Thiazide Diuretics for Hypertension in Kidney Transplant Recipients Using Tacrolimus
Status:
Completed
Trial end date:
2016-12-19
Target enrollment:
Participant gender:
Summary
Background: Calcineurin inhibitors (CNIs) are the most commonly used immunosuppressive drugs
to prevent rejection after kidney transplantation. However, the efficacy of preventing
rejection comes at the cost of important side-effects. Among the most common side-effects is
hypertension. Hypertension after kidney transplantation is clinically relevant, because it
increases the risk of cardiovascular disease and is associated with increased graft loss and
recipient mortality. The mechanism of CNI-induced hypertension is incompletely understood
and, therefore, the treatment is currently empiric.
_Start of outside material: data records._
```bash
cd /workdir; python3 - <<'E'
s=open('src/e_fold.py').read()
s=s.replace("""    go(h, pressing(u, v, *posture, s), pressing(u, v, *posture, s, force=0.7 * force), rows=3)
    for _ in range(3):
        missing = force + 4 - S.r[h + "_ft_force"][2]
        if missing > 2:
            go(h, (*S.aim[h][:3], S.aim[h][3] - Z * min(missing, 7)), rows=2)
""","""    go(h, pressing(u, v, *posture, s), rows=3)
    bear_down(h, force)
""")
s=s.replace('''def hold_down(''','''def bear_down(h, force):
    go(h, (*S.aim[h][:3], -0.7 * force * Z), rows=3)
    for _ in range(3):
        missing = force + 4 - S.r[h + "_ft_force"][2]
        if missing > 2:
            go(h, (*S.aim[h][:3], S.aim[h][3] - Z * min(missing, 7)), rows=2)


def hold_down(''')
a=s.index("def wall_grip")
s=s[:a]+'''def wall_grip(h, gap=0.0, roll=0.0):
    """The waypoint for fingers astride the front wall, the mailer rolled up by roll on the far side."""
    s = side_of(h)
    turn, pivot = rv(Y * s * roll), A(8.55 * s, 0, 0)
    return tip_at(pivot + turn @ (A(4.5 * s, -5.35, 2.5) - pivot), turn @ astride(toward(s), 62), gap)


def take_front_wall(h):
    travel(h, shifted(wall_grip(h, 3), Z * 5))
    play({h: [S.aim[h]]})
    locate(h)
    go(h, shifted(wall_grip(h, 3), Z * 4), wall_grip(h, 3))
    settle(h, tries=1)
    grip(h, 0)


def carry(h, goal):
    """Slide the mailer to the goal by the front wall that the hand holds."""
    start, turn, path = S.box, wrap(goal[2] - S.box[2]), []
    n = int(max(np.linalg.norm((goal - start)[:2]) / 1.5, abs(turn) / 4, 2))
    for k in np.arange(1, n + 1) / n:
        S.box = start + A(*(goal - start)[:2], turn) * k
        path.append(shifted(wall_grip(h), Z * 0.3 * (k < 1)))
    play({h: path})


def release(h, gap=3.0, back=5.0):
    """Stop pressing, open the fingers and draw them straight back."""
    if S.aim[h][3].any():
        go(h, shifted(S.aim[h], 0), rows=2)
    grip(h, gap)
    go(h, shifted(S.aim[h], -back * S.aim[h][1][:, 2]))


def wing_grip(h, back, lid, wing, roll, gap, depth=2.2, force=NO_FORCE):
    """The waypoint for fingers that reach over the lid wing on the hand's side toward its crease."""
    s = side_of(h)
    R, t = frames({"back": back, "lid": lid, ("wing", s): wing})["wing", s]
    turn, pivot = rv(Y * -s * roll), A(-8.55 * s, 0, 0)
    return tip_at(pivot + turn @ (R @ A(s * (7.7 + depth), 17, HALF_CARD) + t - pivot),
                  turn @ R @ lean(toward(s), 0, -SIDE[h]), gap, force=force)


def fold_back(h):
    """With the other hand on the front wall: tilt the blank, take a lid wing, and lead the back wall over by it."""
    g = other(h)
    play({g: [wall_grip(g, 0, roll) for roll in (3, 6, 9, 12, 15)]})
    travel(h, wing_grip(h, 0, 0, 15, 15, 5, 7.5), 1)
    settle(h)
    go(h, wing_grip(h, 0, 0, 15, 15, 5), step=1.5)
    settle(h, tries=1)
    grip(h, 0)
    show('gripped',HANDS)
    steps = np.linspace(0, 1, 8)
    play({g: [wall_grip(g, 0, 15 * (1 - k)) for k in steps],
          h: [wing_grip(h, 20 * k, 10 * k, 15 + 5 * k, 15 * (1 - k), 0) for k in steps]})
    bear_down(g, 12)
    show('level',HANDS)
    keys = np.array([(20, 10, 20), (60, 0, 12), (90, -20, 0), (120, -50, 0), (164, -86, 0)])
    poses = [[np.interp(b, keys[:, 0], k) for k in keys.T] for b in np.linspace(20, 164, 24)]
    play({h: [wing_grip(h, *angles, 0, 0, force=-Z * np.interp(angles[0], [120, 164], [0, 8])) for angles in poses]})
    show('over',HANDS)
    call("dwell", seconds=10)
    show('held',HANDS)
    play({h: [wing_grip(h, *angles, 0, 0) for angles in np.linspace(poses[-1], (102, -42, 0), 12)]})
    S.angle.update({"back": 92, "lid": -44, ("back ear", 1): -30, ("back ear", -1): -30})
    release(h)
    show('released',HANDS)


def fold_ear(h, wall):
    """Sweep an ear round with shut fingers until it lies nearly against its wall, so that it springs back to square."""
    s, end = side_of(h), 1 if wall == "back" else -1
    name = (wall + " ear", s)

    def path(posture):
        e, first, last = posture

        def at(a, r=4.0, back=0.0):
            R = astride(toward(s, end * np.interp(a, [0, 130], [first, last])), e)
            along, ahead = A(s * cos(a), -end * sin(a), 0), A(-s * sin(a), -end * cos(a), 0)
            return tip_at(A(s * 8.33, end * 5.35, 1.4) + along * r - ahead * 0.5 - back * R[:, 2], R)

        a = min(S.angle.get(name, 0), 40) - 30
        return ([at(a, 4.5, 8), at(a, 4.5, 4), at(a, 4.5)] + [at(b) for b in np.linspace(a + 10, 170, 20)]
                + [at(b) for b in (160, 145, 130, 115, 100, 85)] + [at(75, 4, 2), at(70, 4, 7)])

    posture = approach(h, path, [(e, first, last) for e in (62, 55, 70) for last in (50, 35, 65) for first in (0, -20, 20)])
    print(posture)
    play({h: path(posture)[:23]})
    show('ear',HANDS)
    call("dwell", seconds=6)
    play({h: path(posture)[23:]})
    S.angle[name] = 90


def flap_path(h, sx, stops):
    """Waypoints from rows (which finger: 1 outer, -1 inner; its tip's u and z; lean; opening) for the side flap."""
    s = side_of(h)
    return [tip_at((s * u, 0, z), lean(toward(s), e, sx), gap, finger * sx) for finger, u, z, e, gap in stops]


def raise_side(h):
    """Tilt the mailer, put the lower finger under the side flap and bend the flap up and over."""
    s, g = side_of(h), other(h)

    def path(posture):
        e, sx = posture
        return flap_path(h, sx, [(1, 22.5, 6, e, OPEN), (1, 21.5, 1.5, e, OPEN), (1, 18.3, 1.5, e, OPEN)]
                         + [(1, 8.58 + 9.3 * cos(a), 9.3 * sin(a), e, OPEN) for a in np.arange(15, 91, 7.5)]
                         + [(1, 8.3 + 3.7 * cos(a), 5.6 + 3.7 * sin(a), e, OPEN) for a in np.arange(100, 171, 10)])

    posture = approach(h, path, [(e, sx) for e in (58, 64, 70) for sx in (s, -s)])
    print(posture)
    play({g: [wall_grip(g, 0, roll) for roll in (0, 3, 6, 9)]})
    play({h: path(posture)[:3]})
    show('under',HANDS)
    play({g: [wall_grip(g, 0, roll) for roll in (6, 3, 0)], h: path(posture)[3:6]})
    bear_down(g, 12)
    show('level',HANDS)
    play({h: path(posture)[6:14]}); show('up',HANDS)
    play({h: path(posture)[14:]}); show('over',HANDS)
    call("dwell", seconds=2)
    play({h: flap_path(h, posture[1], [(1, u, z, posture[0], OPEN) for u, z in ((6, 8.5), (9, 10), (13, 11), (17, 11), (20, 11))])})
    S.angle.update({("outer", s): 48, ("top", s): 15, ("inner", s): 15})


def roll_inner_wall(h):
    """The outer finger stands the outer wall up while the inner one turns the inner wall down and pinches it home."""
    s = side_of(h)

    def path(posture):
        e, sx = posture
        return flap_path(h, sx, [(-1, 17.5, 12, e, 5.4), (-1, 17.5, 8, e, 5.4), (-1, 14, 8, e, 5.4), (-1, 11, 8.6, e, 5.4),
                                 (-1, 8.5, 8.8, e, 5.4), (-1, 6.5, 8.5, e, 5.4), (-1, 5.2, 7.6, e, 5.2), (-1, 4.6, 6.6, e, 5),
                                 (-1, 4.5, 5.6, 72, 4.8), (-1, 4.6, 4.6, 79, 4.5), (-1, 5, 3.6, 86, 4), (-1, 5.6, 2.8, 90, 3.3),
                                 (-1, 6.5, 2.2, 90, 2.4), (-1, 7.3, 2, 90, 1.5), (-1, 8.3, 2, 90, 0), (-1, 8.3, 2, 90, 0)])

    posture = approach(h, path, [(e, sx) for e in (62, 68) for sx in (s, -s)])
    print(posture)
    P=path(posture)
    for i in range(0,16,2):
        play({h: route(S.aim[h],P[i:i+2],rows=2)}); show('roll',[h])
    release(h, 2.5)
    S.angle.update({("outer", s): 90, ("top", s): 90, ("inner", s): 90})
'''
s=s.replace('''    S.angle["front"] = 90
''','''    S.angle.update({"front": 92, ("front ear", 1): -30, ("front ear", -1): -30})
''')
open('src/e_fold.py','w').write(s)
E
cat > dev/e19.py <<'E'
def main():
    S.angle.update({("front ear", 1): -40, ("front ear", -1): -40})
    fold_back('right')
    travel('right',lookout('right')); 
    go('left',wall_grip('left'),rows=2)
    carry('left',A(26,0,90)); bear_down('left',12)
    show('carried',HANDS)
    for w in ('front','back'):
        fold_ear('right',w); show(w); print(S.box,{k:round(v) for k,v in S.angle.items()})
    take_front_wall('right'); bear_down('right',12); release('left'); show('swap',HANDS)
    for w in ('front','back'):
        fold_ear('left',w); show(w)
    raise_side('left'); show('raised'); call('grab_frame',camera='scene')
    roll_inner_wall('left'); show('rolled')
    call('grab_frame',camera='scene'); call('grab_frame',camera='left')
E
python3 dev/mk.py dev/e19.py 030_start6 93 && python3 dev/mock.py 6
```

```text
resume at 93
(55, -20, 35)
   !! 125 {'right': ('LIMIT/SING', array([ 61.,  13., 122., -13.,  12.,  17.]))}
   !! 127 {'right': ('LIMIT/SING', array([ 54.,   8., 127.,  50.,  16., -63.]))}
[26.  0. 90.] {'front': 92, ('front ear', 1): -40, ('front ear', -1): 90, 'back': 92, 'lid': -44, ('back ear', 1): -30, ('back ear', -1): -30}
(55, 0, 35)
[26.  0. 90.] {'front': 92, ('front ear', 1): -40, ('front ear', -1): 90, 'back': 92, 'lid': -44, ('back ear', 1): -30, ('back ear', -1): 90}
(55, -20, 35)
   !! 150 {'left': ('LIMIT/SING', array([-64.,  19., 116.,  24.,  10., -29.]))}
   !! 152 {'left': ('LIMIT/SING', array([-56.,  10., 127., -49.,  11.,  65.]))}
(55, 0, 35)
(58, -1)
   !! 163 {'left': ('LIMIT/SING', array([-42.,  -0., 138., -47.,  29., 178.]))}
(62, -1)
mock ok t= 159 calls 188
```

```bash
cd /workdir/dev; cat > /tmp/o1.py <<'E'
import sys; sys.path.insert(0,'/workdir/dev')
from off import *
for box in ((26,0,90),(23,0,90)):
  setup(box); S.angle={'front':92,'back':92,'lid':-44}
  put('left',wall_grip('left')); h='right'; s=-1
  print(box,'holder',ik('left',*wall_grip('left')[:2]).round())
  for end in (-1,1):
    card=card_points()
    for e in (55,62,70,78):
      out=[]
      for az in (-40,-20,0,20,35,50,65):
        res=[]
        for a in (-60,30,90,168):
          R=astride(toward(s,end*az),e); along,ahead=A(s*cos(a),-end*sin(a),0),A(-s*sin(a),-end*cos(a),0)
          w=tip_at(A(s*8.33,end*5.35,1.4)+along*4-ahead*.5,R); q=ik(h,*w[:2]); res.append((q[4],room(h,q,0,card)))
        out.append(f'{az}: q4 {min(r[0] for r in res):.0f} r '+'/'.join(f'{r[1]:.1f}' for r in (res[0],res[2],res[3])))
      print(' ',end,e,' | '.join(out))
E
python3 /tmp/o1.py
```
These and other investigators recently
showed that CNIs cause salt-sensitive hypertension by activating a sodium transporter in the
kidney, namely the thiazide-sensitive sodium chloride cotransporter.
Hypothesis: The investigators hypothesize that thiazide diuretics are non-inferior to calcium
channel blockers (CCBs) (currently usually the treatment of choice) for the treatment of
CNI-induced hypertension.
Objective: To compare the blood pressure response to thiazide diuretics and CCBs in patients
with CNI-induced hypertension.
Study design: Single-center, randomized cross-over trial.
Study population: Kidney transplant recipients with a good functioning allograft (eGFR > 30
ml/min) who are hypertensive (daytime systolic blood pressure > 140 mm Hg) and who do not
have proteinuria (< 1 g/day).
Intervention: Patients will be randomized to receive chlorthalidone (12.5 mg once daily, if
needed titrated to 25 mg once daily) or amlodipine (5 mg once daily, if needed titrated to 10
mg once daily).
Main study parameters/endpoints: 24-hour blood pressure recording.
Nature and extent of the burden and risks associated with participation, benefit and group
relatedness: Both drugs have long been registered for the treatment of hypertension. The
side-effect profile of both drugs is considered to be equal. The burden of the study for the
patients are blood pressure measurements using 30-minute automated blood pressure measurement
and 24-hour ambulatory blood pressure measurement.